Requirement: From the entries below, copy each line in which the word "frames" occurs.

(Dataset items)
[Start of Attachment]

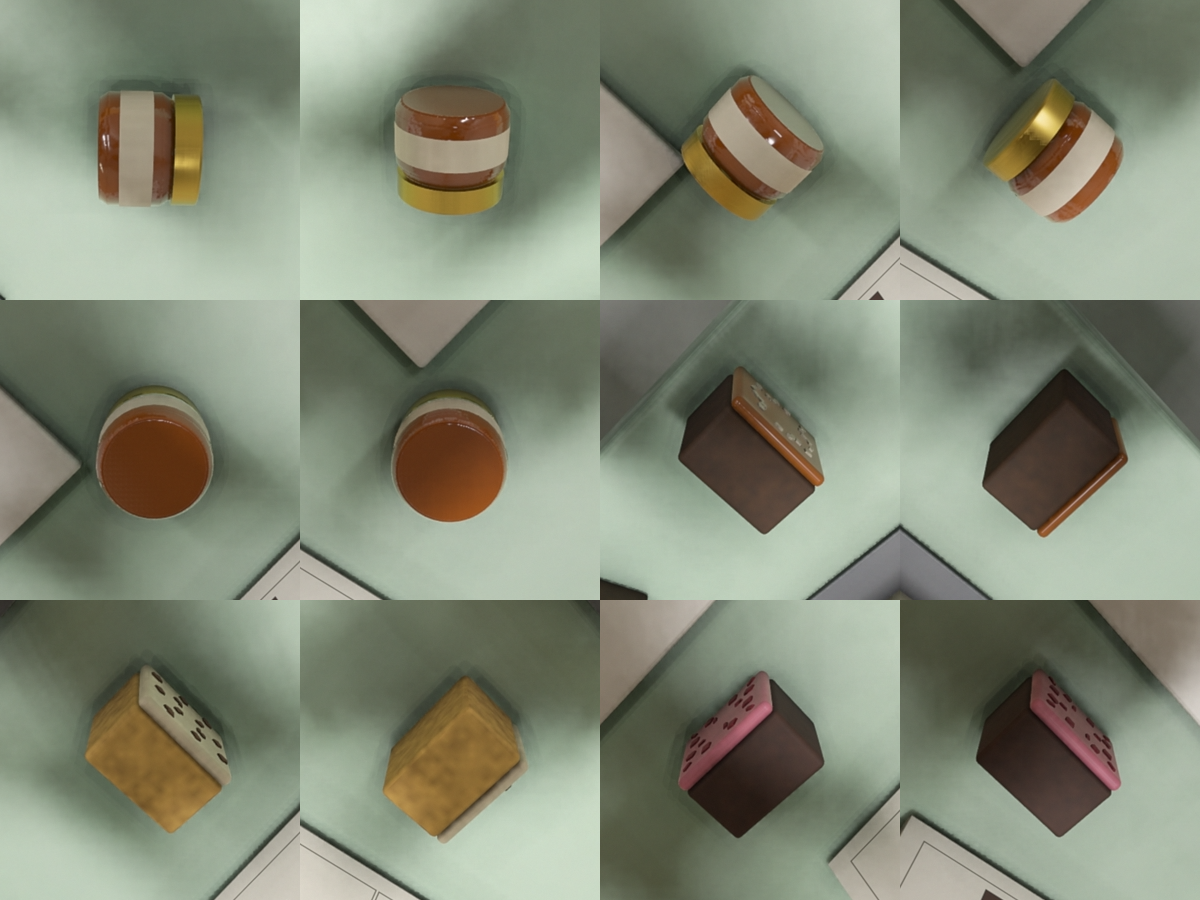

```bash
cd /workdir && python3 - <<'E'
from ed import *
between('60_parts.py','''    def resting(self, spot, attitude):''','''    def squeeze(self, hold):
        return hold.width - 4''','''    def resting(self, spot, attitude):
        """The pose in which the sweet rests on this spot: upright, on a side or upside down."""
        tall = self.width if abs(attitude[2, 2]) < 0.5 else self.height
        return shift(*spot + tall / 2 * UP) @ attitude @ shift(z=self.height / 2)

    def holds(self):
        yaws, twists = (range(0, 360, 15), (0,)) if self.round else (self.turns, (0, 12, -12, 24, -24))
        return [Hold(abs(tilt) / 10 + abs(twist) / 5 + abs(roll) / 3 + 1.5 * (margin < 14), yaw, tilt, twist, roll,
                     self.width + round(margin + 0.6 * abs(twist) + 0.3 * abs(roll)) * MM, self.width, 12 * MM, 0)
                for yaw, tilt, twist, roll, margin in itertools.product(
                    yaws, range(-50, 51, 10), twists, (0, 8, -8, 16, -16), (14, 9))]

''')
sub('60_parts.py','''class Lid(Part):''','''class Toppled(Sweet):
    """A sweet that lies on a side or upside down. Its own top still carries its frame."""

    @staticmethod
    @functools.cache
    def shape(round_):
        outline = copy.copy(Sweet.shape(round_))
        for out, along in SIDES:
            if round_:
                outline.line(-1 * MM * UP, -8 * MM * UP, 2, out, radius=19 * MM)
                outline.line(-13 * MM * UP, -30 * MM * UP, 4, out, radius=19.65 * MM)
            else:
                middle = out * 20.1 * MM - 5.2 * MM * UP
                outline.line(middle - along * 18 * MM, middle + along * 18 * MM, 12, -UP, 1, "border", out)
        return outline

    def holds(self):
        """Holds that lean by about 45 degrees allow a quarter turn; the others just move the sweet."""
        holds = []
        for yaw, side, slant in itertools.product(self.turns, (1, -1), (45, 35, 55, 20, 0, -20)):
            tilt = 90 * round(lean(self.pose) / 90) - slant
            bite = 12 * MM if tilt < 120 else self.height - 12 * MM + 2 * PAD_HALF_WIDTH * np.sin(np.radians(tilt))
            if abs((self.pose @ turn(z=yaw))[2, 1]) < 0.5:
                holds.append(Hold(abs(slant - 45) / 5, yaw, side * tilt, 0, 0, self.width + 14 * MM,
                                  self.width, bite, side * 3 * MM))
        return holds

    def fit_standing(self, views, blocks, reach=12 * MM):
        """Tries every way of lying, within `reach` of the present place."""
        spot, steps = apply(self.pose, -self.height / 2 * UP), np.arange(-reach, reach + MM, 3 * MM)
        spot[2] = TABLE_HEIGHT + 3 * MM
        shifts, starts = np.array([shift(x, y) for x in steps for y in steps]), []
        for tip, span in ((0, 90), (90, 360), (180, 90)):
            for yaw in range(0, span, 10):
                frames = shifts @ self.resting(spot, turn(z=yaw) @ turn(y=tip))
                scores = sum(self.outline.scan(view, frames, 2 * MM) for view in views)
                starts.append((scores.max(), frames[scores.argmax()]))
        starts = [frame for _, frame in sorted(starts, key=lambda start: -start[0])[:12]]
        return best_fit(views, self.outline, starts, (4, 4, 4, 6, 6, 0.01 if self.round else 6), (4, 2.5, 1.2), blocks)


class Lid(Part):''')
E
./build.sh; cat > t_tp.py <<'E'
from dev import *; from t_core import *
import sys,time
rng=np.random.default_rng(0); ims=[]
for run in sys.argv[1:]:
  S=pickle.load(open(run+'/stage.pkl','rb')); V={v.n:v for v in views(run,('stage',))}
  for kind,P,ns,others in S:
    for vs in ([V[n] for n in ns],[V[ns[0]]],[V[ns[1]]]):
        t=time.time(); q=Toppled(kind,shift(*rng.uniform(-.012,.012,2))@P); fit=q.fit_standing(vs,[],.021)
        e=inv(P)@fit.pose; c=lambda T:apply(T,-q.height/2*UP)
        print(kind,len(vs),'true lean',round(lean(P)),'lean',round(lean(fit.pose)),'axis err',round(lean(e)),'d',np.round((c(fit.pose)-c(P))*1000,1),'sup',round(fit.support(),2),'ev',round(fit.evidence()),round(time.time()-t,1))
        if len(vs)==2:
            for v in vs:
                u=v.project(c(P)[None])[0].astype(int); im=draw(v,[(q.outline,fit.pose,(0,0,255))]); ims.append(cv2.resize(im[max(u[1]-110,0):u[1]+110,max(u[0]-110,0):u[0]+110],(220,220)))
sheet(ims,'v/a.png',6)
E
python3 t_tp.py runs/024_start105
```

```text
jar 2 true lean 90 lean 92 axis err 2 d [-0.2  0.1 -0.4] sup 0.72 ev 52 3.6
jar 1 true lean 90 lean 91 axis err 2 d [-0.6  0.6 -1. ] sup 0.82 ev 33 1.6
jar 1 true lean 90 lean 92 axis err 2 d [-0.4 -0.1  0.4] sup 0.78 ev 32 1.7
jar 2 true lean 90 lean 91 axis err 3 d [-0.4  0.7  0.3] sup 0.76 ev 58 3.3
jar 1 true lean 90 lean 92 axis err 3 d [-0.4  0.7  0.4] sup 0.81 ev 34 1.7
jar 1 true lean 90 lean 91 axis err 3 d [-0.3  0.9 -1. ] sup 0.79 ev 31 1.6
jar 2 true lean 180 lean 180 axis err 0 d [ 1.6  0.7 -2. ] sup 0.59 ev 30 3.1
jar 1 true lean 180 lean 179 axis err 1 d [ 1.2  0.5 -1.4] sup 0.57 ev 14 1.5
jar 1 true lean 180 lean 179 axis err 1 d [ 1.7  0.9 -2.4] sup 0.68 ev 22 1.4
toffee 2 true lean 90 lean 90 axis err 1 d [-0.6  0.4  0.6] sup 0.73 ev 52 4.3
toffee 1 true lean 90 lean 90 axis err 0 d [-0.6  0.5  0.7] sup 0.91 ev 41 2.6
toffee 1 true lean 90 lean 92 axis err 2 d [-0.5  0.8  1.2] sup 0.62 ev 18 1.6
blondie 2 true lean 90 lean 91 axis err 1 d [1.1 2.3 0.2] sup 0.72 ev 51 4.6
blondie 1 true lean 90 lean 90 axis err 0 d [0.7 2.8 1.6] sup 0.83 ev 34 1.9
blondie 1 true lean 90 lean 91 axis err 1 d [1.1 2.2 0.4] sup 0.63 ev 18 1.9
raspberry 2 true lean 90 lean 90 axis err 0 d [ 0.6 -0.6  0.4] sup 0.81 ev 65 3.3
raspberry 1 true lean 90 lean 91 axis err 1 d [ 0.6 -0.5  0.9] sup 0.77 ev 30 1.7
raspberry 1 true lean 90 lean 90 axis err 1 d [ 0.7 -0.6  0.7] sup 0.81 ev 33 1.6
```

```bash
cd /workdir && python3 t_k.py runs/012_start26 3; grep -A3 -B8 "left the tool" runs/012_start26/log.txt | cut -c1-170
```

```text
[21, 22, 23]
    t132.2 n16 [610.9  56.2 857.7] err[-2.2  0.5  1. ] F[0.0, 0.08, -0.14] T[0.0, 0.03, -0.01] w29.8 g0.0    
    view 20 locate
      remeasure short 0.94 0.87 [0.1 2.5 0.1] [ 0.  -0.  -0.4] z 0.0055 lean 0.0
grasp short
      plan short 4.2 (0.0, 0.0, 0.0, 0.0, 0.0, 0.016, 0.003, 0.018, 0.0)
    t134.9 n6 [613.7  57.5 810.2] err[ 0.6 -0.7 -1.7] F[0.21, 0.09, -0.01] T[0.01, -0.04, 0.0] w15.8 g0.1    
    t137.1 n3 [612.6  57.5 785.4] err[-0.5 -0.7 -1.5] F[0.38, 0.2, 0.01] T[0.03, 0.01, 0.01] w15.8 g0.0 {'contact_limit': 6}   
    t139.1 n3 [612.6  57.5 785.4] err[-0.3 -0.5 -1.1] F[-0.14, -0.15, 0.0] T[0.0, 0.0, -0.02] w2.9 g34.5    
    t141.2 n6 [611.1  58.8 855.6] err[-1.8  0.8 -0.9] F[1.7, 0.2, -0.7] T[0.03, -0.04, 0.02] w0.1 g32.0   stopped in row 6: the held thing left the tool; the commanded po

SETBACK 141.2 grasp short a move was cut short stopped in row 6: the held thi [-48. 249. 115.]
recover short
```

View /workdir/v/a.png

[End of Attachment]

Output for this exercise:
                frames = shifts @ self.resting(spot, turn(z=yaw) @ turn(y=tip))
                scores = sum(self.outline.scan(view, frames, 2 * MM) for view in views)
                starts.append((scores.max(), frames[scores.argmax()]))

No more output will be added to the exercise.